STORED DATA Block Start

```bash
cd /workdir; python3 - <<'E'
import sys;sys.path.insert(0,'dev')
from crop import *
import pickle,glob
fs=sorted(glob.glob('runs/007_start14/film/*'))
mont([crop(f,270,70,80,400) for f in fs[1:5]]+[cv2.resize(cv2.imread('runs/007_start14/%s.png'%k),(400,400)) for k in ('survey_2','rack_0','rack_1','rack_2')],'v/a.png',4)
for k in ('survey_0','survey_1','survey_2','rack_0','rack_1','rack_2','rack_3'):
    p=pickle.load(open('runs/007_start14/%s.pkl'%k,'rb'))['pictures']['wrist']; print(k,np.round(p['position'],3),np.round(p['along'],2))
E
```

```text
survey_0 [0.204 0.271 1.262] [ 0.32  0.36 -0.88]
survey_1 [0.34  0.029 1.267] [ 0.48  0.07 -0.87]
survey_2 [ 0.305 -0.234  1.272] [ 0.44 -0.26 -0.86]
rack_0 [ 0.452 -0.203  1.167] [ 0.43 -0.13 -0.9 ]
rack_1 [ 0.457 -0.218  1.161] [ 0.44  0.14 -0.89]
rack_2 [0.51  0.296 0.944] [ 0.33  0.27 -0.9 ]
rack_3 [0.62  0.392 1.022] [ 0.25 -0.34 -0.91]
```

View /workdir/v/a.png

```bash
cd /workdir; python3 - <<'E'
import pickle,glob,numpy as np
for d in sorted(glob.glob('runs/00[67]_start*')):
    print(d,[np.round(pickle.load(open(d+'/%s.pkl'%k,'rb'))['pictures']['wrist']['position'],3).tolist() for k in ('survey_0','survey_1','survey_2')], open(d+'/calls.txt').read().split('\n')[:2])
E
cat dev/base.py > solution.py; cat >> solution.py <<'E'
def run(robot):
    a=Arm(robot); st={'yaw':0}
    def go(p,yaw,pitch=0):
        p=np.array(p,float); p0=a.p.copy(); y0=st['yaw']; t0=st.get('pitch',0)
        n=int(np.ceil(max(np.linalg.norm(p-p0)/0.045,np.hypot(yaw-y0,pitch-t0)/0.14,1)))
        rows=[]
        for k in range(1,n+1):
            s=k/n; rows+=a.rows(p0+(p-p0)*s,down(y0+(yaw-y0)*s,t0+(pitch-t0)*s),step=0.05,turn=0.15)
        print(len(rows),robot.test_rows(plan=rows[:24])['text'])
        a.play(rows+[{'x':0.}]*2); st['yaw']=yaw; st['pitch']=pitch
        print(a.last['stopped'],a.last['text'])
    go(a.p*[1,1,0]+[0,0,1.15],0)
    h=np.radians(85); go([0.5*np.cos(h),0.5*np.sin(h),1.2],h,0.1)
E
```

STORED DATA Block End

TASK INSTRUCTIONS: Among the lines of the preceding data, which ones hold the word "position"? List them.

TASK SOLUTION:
    p=pickle.load(open('runs/007_start14/%s.pkl'%k,'rb'))['pictures']['wrist']; print(k,np.round(p['position'],3),np.round(p['along'],2))
    print(d,[np.round(pickle.load(open(d+'/%s.pkl'%k,'rb'))['pictures']['wrist']['position'],3).tolist() for k in ('survey_0','survey_1','survey_2')], open(d+'/calls.txt').read().split('\n')[:2])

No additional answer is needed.